One more treat remains for us before dinner: our felucca boat ride. Feluccas are lovely, graceful, flat-bottomed sailboats with very tall sails that abound on the Nile in this area.
Most of the feluccas currently in service seem to be catering to the tourist trade, but later we were to see some that looked convincingly ratty, and which we assumed were still working boats.
We assembled at the side of the River Anuket away from shore, and the feluccas pulled right up alongside for us to climb in. The seats were shaded with a fabric awning,
and the river breeze felt cool and it was just lovely. It was about 3:30 or 4:00 in the afternoon by this time, so the light was going deep gold.
As we sailed around, we chatted with one another and with Ihab.
He ended up regaling us with a hilarious story about what happened 20 years ago when he went out to his family's farm near Cairo, on reclaimed desert land that hadn't been reclaimed that long. He ran into a small Egyptian wolf. Truly believing that story about how wolves only attack in packs, he shouted and threw stones at it. Surprise! It didn't run away; it growled and went for him. He "ran like a gazelle" back to his Jeep, but whoops! he'd left his key ring where he'd been working on some equipment. The Jeep was unlocked, so he had a refuge, but the wolf kept him "treed" until morning (and a desert night is freezing.) The icing on the cake here is that the next month he went through the exact same routine again, except this time the wolf curled up on the roof of the Jeep and slept there! Some people never learn.
Sailing around like this was just what I needed because it let me unwind from all the hurry-hurry-hurry of the past few days. Also, one of the big differences between Upper and Lower Egypt is the quiet. There are so many fewer people here, and no detectable industry, very little traffic, so there's not much pollution of any description, air or noise.
Here's the River Anuket seen from our felucca.
Pretty, eh? We sailed between Elephantine Island Kitchener's Island, and admired the Botanical Garden on the latter.

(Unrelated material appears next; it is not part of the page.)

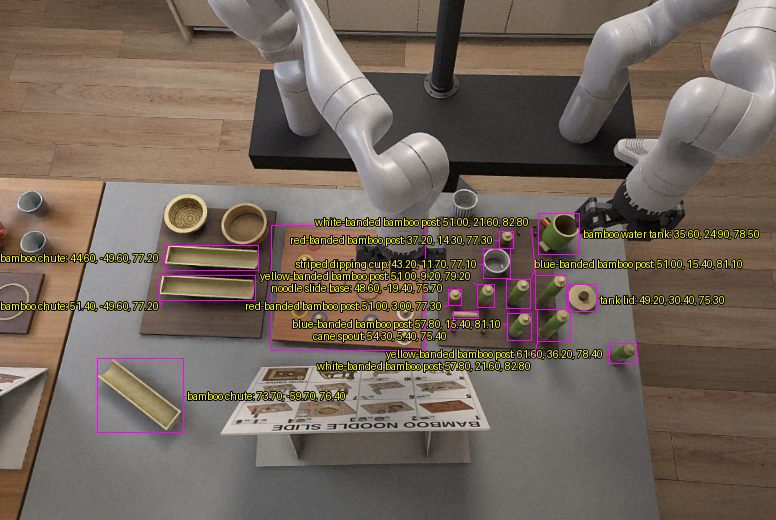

We got becalmed on the back side of Kitchener's Island and they had to send a motorboat to pull us out!
We also saw a little kid
in the tiniest little boat made out of tin, with stiff cardboard hand-paddles. He paddled over to the felucca and caught a free ride, hanging on to the side, until the boat driver made him let go.
When we got back to the River Anuket they met us with moist washcloths again, and then we scurried around getting ready for dinner. The dining room, by the way, is on the lowest deck, and its windows are only a little above water level.
Breakfast and lunch were buffet, with sit-down dinners usually having a choice of two entrees.
After dinner I caught the last 20 minutes of the Nubian Show in the Lounge. (There's entertainment almost every evening.) Dad stuck his head in the door but decided he'd rather get some sleep; I sat down in a chair in the back and was promptly drafted to participate in a silly dance number with a Nubian guy in a grass skirt. It was quite hilarious. There's a guy filming all this entertainment for a DVD that he'll burn and have ready when we debark; Dad is now going to have to buy one.